Mt 23, 27 : "Malheur à vous, maîtres de la loi et
Pharisiens, hypocrites ! Vous ressemblez à des tombeaux blanchis qui paraissent
beaux à l'extérieur mais qui, à l'intérieur, sont pleins d'ossements de morts
et de toute sorte de pourriture. Gardez-vous des scribes, qui se plaisent à se
promener en longues robes et qui aiment les salutations dans les places
publiques, et les premiers sièges dans les synagogues, et les premières places
dans les repas; qui dévorent les maisons des veuves, et pour prétexte font de
longues prières; ceux-ci recevront une sentence plus sévère.
Marc 7,6-9 : " Isaïe a bien prophétisé sur vous,
hypocrites, ainsi qu'il est écrit : Ce peuple m'honore des lèvres, mais son
cœur est loin de moi. (…) Vous rejetez bel et bien le commandement de Dieu pour
garder votre tradition. "
Mt 23,13 : "Malheur à vous, scribes et Pharisiens
hypocrites, parce que vous fermez au nez des hommes le royaume des cieux !
Luc , 11, 39 : Vous voilà bien, vous, les Pharisiens !
L'extérieur de la coupe et du plat, vous le purifiez, alors que l'intérieur est
plein de rapine et de perversité.
Ces quelques exemples parmi de nombreux autres prouvent que
les chrétiens du premier siècle répondaient du tac au tac aux insultes des
Pharisiens talmudistes.
Durant les années qui ont suivi la crucifixion du trublion
Jésus, les orgueilleux docteurs de la loi n'ont pas daigné se soucier du petit
groupe de Galiléens qui utilisaient les synagogues pour diffuser l'enseignement
de leur maître. Ils commencèrent à s'inquiéter lorsqu'ils virent que leurs
propres ouailles étaient sensibles à la douceur d'une religion moins
ritualiste. Comme les premières communautés chrétiennes ont été fondées à
partir des synagogues, la multiplication des conversions, fruit de l'efficacité
du prosélytisme des compagnons de Jésus, a fini par provoquer l'hostilité, puis
la fureur des rabbins. Dépossédés par des intrus qui sapaient "leur"

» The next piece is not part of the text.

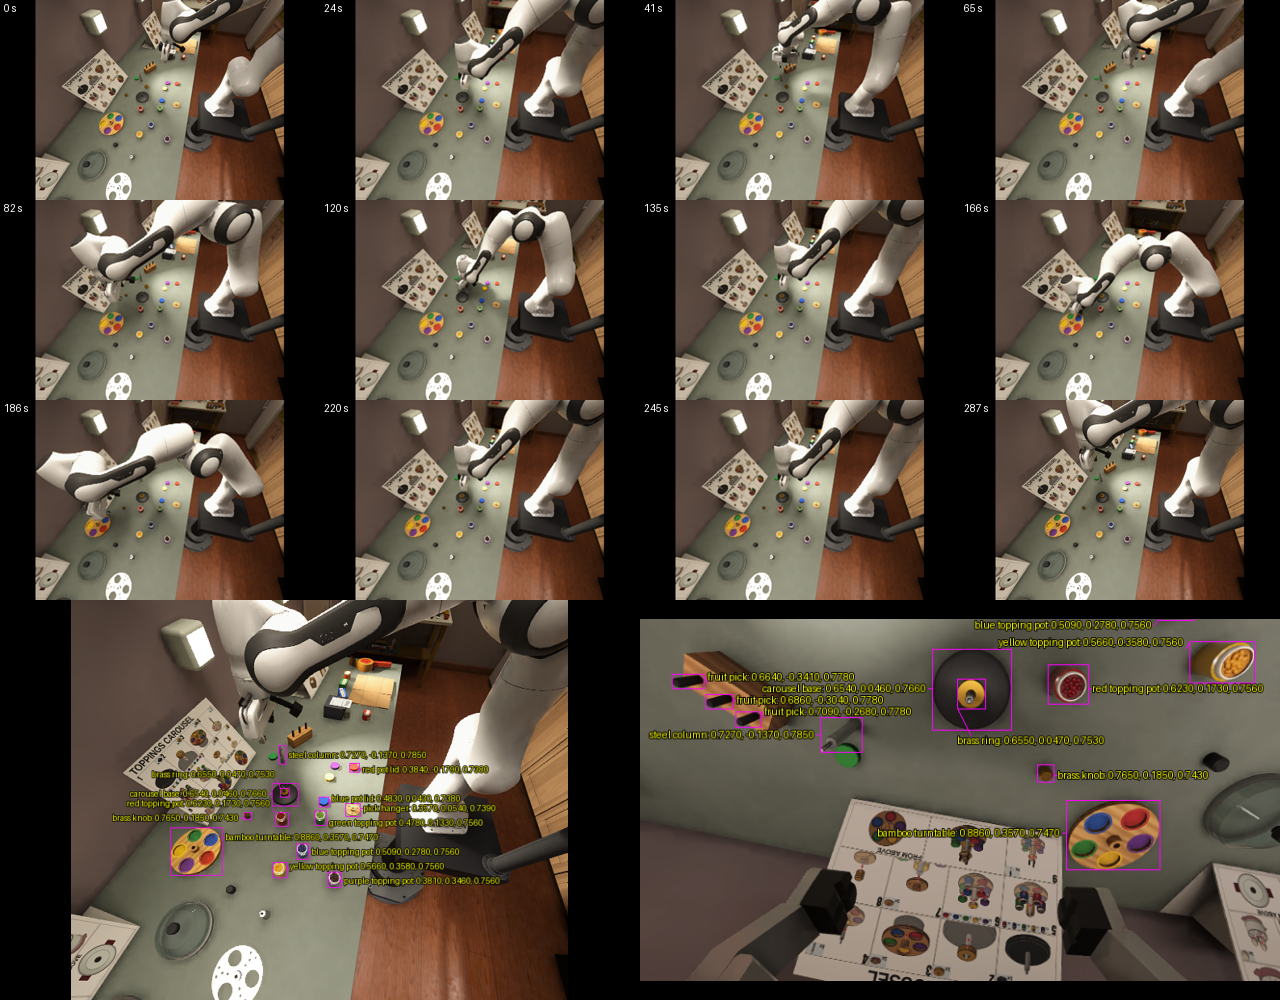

judaïsme - et donc leur pouvoir - à l'intérieur même de leurs maisons de
prières, les docteurs de la loi exilés dans la petite ville de Yavneh, ont
réagi en rédigeant les interdits et les anathèmes qui figurent dans le Talmud
dit de Jérusalem.
Les causes dogmatiques n'ont pas été les uniques
responsables du conflit entre le judaïsme orthodoxe et les judéo-chrétiens. Un
contentieux politique aigu avait pourri l'atmosphère entre les deux communautés
avant même la grande révolte des années 68-70. Pendant qu'un christianisme
dépolitisé - "Rendez à César ce qui est à César" disait la nouvelle
religion - un christianisme bucolique et sentimental qui parlait surtout
d'amour et de partage et qui s'édifiait à l'ombre des synagogues, la Judée
connaissait une violente agitation nationaliste. Il ne s'agissait pas, pour ce
parti, de "rendre" quelque hommage ou quelque obéissance que ce soit
à César, mais de chasser César de la "terre promise". Le conflit
opposait donc une religion nationaliste à un mouvement religieux en formation
et a-politique.
Menée par le parti ultra fanatique et ultra nationaliste des
Zélotes, accompagnés par les inventeurs du "terrorisme politique" -
les Sicaires du nom du petit poignard, sica, caché dans leurs vêtements dont
ils frappaient les Juifs qui collaboraient avec les Romains, d’où leur nom -
une guerilla a harcelé les légions romaines et tous les Juifs soupçonnés de
collaboration avec l'occupant. Les Sadducéens - les prêtres du temple - étaient
visés en priorité en raison de leur indulgence pour les moeurs des Romains. Les
Sicaires étaient des tueurs redoutables qui parcouraient la province et
semaient la terreur, une révolte permanente et meurtrière a agité la province
de Palestine durant plusieurs décennies et les moyens les plus meurtriers ont
été utilisés par des nationalistes fanatiques et ultra orthodoxes de l'époque.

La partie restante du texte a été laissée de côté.